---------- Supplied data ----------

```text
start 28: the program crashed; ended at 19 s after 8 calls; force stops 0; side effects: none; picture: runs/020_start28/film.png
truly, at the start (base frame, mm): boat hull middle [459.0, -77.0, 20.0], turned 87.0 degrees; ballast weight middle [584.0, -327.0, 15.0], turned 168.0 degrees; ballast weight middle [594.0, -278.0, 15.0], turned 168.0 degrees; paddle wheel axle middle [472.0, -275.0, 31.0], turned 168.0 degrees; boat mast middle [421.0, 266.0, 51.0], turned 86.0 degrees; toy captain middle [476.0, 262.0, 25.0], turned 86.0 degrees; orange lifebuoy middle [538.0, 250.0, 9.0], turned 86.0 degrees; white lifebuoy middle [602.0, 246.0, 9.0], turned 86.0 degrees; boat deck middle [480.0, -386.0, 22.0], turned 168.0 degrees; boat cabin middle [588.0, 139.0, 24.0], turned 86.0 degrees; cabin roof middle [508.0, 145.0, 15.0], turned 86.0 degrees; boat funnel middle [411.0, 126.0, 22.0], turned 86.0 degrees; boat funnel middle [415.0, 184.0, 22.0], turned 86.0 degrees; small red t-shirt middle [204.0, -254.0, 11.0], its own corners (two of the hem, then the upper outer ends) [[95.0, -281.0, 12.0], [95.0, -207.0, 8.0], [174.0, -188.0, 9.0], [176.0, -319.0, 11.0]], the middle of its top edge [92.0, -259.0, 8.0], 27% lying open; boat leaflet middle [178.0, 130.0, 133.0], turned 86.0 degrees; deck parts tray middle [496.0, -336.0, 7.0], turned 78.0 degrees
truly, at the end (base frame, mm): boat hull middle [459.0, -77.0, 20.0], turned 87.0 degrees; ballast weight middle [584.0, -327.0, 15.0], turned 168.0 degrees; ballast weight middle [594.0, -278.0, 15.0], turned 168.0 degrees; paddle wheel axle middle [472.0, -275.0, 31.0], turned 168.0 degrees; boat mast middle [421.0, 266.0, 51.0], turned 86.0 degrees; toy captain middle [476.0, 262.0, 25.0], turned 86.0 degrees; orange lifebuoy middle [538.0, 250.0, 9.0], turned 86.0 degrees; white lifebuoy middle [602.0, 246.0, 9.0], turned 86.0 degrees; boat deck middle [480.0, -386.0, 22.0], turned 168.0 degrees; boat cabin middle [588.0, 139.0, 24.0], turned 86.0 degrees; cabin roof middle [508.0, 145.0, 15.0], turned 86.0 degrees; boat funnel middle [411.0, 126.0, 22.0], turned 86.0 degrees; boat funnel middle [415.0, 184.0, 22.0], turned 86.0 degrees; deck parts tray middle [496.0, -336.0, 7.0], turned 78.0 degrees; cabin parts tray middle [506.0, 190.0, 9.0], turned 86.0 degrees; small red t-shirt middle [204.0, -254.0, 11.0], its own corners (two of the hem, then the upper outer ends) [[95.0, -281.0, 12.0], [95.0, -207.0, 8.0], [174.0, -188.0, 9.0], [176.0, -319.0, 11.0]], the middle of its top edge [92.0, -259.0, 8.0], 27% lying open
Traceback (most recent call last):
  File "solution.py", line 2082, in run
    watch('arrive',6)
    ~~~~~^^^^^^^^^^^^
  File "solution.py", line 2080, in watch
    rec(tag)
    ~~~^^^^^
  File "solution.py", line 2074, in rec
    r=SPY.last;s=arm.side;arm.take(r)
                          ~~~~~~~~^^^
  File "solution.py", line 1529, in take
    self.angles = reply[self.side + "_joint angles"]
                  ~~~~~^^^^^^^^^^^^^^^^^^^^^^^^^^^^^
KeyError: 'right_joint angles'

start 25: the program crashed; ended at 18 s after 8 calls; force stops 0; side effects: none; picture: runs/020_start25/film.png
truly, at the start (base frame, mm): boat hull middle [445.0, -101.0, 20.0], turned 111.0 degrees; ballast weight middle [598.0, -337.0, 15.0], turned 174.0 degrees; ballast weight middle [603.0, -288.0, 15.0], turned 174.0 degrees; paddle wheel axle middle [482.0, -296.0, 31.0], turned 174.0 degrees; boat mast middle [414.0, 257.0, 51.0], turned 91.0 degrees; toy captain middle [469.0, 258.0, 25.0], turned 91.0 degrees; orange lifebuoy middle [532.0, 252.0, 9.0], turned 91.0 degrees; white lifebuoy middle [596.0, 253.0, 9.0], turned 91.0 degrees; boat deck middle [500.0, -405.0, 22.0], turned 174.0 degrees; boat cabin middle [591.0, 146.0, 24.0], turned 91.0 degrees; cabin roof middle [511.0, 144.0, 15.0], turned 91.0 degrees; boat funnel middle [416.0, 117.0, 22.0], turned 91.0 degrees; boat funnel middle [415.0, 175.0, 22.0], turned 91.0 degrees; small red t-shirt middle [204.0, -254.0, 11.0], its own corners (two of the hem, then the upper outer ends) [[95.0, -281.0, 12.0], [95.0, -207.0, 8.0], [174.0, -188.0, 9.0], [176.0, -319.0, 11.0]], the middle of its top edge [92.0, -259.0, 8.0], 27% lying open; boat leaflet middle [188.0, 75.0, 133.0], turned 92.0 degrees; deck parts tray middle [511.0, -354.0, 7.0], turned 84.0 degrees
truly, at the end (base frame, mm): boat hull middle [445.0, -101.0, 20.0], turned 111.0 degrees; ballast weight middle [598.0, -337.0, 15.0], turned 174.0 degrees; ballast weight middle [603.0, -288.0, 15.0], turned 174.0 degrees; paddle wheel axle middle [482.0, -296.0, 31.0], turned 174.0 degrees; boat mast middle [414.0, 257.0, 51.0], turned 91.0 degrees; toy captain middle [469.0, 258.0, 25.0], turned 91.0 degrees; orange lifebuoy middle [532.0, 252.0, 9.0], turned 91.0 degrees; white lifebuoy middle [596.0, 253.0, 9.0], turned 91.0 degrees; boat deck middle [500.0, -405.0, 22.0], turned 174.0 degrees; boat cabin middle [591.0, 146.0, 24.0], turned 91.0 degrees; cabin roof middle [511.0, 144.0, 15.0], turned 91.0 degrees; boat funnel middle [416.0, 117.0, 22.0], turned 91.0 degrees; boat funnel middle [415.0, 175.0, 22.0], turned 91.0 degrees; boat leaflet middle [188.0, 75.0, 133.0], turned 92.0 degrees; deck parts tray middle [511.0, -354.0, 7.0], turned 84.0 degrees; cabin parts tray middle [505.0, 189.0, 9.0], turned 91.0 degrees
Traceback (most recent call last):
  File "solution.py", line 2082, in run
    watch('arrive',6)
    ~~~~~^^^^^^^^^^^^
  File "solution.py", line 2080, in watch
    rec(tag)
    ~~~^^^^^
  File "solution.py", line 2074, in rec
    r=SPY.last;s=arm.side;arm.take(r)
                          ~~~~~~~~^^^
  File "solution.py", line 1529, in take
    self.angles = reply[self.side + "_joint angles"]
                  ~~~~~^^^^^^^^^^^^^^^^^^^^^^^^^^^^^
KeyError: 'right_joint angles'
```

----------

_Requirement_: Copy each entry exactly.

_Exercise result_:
```text
start 28: the program crashed; ended at 19 s after 8 calls; force stops 0; side effects: none; picture: runs/020_start28/film.png
truly, at the start (base frame, mm): boat hull middle [459.0, -77.0, 20.0], turned 87.0 degrees; ballast weight middle [584.0, -327.0, 15.0], turned 168.0 degrees; ballast weight middle [594.0, -278.0, 15.0], turned 168.0 degrees; paddle wheel axle middle [472.0, -275.0, 31.0], turned 168.0 degrees; boat mast middle [421.0, 266.0, 51.0], turned 86.0 degrees; toy captain middle [476.0, 262.0, 25.0], turned 86.0 degrees; orange lifebuoy middle [538.0, 250.0, 9.0], turned 86.0 degrees; white lifebuoy middle [602.0, 246.0, 9.0], turned 86.0 degrees; boat deck middle [480.0, -386.0, 22.0], turned 168.0 degrees; boat cabin middle [588.0, 139.0, 24.0], turned 86.0 degrees; cabin roof middle [508.0, 145.0, 15.0], turned 86.0 degrees; boat funnel middle [411.0, 126.0, 22.0], turned 86.0 degrees; boat funnel middle [415.0, 184.0, 22.0], turned 86.0 degrees; small red t-shirt middle [204.0, -254.0, 11.0], its own corners (two of the hem, then the upper outer ends) [[95.0, -281.0, 12.0], [95.0, -207.0, 8.0], [174.0, -188.0, 9.0], [176.0, -319.0, 11.0]], the middle of its top edge [92.0, -259.0, 8.0], 27% lying open; boat leaflet middle [178.0, 130.0, 133.0], turned 86.0 degrees; deck parts tray middle [496.0, -336.0, 7.0], turned 78.0 degrees
truly, at the end (base frame, mm): boat hull middle [459.0, -77.0, 20.0], turned 87.0 degrees; ballast weight middle [584.0, -327.0, 15.0], turned 168.0 degrees; ballast weight middle [594.0, -278.0, 15.0], turned 168.0 degrees; paddle wheel axle middle [472.0, -275.0, 31.0], turned 168.0 degrees; boat mast middle [421.0, 266.0, 51.0], turned 86.0 degrees; toy captain middle [476.0, 262.0, 25.0], turned 86.0 degrees; orange lifebuoy middle [538.0, 250.0, 9.0], turned 86.0 degrees; white lifebuoy middle [602.0, 246.0, 9.0], turned 86.0 degrees; boat deck middle [480.0, -386.0, 22.0], turned 168.0 degrees; boat cabin middle [588.0, 139.0, 24.0], turned 86.0 degrees; cabin roof middle [508.0, 145.0, 15.0], turned 86.0 degrees; boat funnel middle [411.0, 126.0, 22.0], turned 86.0 degrees; boat funnel middle [415.0, 184.0, 22.0], turned 86.0 degrees; deck parts tray middle [496.0, -336.0, 7.0], turned 78.0 degrees; cabin parts tray middle [506.0, 190.0, 9.0], turned 86.0 degrees; small red t-shirt middle [204.0, -254.0, 11.0], its own corners (two of the hem, then the upper outer ends) [[95.0, -281.0, 12.0], [95.0, -207.0, 8.0], [174.0, -188.0, 9.0], [176.0, -319.0, 11.0]], the middle of its top edge [92.0, -259.0, 8.0], 27% lying open
Traceback (most recent call last):
  File "solution.py", line 2082, in run
    watch('arrive',6)
    ~~~~~^^^^^^^^^^^^
  File "solution.py", line 2080, in watch
    rec(tag)
    ~~~^^^^^
  File "solution.py", line 2074, in rec
    r=SPY.last;s=arm.side;arm.take(r)
                          ~~~~~~~~^^^
  File "solution.py", line 1529, in take
    self.angles = reply[self.side + "_joint angles"]
                  ~~~~~^^^^^^^^^^^^^^^^^^^^^^^^^^^^^
KeyError: 'right_joint angles'

start 25: the program crashed; ended at 18 s after 8 calls; force stops 0; side effects: none; picture: runs/020_start25/film.png
truly, at the start (base frame, mm): boat hull middle [445.0, -101.0, 20.0], turned 111.0 degrees; ballast weight middle [598.0, -337.0, 15.0], turned 174.0 degrees; ballast weight middle [603.0, -288.0, 15.0], turned 174.0 degrees; paddle wheel axle middle [482.0, -296.0, 31.0], turned 174.0 degrees; boat mast middle [414.0, 257.0, 51.0], turned 91.0 degrees; toy captain middle [469.0, 258.0, 25.0], turned 91.0 degrees; orange lifebuoy middle [532.0, 252.0, 9.0], turned 91.0 degrees; white lifebuoy middle [596.0, 253.0, 9.0], turned 91.0 degrees; boat deck middle [500.0, -405.0, 22.0], turned 174.0 degrees; boat cabin middle [591.0, 146.0, 24.0], turned 91.0 degrees; cabin roof middle [511.0, 144.0, 15.0], turned 91.0 degrees; boat funnel middle [416.0, 117.0, 22.0], turned 91.0 degrees; boat funnel middle [415.0, 175.0, 22.0], turned 91.0 degrees; small red t-shirt middle [204.0, -254.0, 11.0], its own corners (two of the hem, then the upper outer ends) [[95.0, -281.0, 12.0], [95.0, -207.0, 8.0], [174.0, -188.0, 9.0], [176.0, -319.0, 11.0]], the middle of its top edge [92.0, -259.0, 8.0], 27% lying open; boat leaflet middle [188.0, 75.0, 133.0], turned 92.0 degrees; deck parts tray middle [511.0, -354.0, 7.0], turned 84.0 degrees
truly, at the end (base frame, mm): boat hull middle [445.0, -101.0, 20.0], turned 111.0 degrees; ballast weight middle [598.0, -337.0, 15.0], turned 174.0 degrees; ballast weight middle [603.0, -288.0, 15.0], turned 174.0 degrees; paddle wheel axle middle [482.0, -296.0, 31.0], turned 174.0 degrees; boat mast middle [414.0, 257.0, 51.0], turned 91.0 degrees; toy captain middle [469.0, 258.0, 25.0], turned 91.0 degrees; orange lifebuoy middle [532.0, 252.0, 9.0], turned 91.0 degrees; white lifebuoy middle [596.0, 253.0, 9.0], turned 91.0 degrees; boat deck middle [500.0, -405.0, 22.0], turned 174.0 degrees; boat cabin middle [591.0, 146.0, 24.0], turned 91.0 degrees; cabin roof middle [511.0, 144.0, 15.0], turned 91.0 degrees; boat funnel middle [416.0, 117.0, 22.0], turned 91.0 degrees; boat funnel middle [415.0, 175.0, 22.0], turned 91.0 degrees; boat leaflet middle [188.0, 75.0, 133.0], turned 92.0 degrees; deck parts tray middle [511.0, -354.0, 7.0], turned 84.0 degrees; cabin parts tray middle [505.0, 189.0, 9.0], turned 91.0 degrees
Traceback (most recent call last):
  File "solution.py", line 2082, in run
    watch('arrive',6)
    ~~~~~^^^^^^^^^^^^
  File "solution.py", line 2080, in watch
    rec(tag)
    ~~~^^^^^
  File "solution.py", line 2074, in rec
    r=SPY.last;s=arm.side;arm.take(r)
                          ~~~~~~~~^^^
  File "solution.py", line 1529, in take
    self.angles = reply[self.side + "_joint angles"]
                  ~~~~~^^^^^^^^^^^^^^^^^^^^^^^^^^^^^
KeyError: 'right_joint angles'
```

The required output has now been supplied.